Спустя полчаса, оставив танкиста в избе у хирургов, он вышел во двор, к темной очереди, не кончающейся, а, как показалось, еще более растянувшейся за это время, поглядел на нее с неохотой, угрюмо — сам-то он не воспользовался предложением сделать ему перевязку, хотя бы и на ходу, — и выбрался по растертому снегу на улицу, где шоферы возились с разбитой машиной. Там отчетливо слышался грохот боя, долетающий от Ненашева. За каймою далеких еловых лесов, бегущих зубцами по самому горизонту, разгорались пожары. То и дело с коротким, надтреснутым звуком оттуда неслись и рвались на окраине у Осинина, возле самого переезда, тяжелые мины. В стороне, может быть чуть правее Ненашева, два-три раза сверкнули медлительные и отсюда как будто бы даже не страшные трассы «катюш».

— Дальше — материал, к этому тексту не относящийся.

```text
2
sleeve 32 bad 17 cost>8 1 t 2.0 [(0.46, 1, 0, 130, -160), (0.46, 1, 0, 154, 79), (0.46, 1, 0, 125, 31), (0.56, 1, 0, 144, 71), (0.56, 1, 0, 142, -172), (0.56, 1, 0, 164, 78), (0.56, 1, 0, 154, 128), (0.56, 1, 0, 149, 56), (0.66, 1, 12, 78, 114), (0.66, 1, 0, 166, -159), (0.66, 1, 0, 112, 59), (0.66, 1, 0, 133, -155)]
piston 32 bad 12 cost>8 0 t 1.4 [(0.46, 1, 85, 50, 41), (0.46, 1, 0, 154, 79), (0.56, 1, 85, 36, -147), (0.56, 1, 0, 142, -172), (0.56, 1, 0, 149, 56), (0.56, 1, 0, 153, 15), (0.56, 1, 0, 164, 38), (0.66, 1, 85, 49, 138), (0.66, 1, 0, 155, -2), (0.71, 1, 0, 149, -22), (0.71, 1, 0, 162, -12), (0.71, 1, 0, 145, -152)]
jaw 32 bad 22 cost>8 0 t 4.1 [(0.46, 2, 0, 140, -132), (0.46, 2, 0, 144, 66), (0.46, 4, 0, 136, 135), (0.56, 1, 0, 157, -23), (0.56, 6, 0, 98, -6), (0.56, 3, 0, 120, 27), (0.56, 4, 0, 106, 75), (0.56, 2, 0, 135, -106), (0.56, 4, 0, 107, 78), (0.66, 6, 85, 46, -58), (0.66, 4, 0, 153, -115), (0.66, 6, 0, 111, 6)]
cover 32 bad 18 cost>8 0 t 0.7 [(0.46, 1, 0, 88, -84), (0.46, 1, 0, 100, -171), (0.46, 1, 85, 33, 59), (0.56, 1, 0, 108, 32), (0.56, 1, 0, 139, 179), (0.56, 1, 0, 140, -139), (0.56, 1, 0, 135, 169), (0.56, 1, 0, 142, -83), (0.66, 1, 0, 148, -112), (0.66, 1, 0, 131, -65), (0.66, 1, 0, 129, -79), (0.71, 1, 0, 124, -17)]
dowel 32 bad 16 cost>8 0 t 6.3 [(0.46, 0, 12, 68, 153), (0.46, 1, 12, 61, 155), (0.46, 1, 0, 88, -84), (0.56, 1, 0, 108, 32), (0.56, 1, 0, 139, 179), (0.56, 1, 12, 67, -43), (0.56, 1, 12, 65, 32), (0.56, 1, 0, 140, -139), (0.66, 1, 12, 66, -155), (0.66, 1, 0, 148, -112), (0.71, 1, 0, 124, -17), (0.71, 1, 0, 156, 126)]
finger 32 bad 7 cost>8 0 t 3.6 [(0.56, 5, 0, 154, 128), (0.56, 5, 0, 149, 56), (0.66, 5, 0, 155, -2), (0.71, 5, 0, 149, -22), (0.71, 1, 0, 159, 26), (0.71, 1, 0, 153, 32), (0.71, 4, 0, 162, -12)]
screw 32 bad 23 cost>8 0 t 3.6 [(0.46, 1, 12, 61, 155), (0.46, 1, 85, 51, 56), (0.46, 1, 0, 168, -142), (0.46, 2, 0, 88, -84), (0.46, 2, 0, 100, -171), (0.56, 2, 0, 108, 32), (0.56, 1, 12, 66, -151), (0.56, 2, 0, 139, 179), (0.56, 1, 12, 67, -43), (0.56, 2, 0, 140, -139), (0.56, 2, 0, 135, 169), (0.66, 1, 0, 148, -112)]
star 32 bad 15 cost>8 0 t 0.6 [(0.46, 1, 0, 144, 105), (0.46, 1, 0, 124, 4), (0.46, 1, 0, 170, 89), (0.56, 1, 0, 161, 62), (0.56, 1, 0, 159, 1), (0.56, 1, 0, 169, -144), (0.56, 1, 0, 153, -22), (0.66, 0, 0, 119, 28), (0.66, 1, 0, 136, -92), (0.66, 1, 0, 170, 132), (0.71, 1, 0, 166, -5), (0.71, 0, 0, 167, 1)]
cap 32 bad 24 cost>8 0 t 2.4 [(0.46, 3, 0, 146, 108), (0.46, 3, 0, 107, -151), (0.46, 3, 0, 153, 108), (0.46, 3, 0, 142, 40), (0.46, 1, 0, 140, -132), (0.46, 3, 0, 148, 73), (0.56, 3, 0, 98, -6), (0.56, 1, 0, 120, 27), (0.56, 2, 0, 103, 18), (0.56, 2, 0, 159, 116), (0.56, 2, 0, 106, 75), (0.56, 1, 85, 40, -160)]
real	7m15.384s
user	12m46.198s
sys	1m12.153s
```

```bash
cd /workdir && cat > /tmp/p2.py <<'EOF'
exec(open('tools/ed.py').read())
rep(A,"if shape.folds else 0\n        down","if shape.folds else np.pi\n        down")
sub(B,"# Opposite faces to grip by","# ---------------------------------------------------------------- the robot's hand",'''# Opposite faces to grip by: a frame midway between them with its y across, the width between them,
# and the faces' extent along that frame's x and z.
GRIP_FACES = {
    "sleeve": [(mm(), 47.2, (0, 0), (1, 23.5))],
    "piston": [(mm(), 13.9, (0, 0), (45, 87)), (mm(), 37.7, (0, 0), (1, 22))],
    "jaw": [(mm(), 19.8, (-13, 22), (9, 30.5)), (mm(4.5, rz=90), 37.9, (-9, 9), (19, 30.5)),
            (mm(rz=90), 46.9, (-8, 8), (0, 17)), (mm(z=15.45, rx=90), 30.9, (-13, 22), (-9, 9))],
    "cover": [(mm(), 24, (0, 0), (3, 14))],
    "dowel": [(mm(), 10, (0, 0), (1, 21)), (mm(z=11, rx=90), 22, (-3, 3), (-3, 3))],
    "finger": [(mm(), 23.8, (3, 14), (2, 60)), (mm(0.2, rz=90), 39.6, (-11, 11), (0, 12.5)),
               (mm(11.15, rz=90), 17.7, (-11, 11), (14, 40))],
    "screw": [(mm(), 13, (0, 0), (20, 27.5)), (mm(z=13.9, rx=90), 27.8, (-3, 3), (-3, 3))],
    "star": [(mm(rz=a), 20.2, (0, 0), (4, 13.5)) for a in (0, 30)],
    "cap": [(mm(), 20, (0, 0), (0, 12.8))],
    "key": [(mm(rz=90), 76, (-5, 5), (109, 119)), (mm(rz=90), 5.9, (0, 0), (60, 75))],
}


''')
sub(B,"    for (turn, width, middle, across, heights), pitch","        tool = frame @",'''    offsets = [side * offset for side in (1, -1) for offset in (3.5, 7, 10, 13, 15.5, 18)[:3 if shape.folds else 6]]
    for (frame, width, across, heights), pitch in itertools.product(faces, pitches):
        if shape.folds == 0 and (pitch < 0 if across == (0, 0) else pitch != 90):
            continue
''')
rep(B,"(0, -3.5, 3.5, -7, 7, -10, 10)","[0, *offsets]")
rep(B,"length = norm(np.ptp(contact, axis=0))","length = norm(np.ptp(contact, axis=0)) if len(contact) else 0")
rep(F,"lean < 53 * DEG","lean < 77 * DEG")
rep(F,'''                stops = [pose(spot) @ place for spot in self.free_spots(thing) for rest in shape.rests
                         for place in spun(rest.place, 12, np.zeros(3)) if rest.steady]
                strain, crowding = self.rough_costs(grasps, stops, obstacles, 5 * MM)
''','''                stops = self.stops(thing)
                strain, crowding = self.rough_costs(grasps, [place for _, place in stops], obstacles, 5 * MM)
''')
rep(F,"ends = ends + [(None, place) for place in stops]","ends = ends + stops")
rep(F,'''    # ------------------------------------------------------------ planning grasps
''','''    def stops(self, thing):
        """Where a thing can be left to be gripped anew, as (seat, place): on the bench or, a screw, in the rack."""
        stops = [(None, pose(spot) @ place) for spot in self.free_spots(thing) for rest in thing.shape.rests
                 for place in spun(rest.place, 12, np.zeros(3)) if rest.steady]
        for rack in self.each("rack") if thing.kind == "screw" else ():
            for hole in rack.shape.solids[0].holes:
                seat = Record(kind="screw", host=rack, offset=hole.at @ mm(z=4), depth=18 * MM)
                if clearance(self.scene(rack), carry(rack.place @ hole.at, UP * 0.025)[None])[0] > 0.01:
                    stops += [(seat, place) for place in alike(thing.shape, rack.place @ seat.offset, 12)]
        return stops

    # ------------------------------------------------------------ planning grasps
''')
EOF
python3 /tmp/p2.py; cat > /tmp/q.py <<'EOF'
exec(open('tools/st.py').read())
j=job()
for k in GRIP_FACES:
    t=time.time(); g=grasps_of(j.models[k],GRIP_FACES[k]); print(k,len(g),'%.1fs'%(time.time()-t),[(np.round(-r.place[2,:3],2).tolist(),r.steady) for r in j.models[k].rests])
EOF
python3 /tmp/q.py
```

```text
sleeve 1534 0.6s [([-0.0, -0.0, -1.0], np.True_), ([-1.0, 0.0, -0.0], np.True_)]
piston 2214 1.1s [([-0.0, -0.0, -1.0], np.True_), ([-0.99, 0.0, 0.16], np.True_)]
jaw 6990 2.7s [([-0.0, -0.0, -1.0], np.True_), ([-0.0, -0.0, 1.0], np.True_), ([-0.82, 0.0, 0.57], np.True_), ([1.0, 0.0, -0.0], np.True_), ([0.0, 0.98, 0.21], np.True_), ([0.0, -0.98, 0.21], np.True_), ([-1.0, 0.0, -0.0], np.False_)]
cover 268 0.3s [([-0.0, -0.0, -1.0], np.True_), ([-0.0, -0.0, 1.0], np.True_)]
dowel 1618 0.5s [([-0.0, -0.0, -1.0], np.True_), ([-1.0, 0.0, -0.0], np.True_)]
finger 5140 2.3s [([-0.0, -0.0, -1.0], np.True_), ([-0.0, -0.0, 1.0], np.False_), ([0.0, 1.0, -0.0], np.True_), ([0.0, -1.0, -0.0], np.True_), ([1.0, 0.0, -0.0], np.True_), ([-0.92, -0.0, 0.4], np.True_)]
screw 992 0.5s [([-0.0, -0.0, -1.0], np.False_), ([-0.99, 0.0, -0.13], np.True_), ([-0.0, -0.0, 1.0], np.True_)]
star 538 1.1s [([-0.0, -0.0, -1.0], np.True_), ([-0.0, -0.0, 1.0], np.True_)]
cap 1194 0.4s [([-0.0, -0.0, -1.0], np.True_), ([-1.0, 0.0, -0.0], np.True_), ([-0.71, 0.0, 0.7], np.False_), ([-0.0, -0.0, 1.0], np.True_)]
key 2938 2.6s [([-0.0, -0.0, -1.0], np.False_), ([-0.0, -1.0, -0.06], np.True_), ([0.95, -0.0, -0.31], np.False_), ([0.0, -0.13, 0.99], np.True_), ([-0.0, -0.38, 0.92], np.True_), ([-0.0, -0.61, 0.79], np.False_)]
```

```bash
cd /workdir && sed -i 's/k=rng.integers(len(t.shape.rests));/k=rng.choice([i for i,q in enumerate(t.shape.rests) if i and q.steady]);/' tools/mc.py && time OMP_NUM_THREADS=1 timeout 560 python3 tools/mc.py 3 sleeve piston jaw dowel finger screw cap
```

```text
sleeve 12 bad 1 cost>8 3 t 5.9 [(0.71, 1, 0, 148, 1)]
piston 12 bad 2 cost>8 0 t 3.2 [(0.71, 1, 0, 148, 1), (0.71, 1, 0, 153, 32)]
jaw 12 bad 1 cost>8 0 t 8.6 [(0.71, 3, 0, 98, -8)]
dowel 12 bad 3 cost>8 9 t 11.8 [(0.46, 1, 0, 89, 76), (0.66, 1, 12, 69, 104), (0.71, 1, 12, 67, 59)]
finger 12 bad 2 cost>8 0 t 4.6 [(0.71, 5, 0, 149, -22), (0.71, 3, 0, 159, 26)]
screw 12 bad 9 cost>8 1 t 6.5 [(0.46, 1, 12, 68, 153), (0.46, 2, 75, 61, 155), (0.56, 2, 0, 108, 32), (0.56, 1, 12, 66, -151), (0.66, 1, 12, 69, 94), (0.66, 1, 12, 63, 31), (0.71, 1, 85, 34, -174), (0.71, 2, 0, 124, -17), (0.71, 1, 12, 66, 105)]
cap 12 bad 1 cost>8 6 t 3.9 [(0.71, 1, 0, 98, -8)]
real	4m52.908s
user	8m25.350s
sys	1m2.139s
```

Он глядел на клубящиеся облака над лесами и думал о маленьком ладном танкисте, оставшемся там, в санчасти, в избе.
«Человек, он себя измеряет не мерою совершенного подвига, — размышлял Ушаков, — а мерою пережитого страха. Вот я столько раз за сегодня падал в снег, и оглядывался, и перебегал, и так страстно, мучительно жаждал выжить, что теперь весь избит и измучен, изжеван войною и, кажется, бог знает что совершил! А этот парняга, израненный, переломанный, чуть не сгоревший, обмерзший и ползший полночи по снегу, все, что за день случилось с ним, считает нормальным. Ему некогда было бояться: он тяжко работал… Награди его орденом — он сам первый удивится и станет доказывать, что дали ему ни за что…»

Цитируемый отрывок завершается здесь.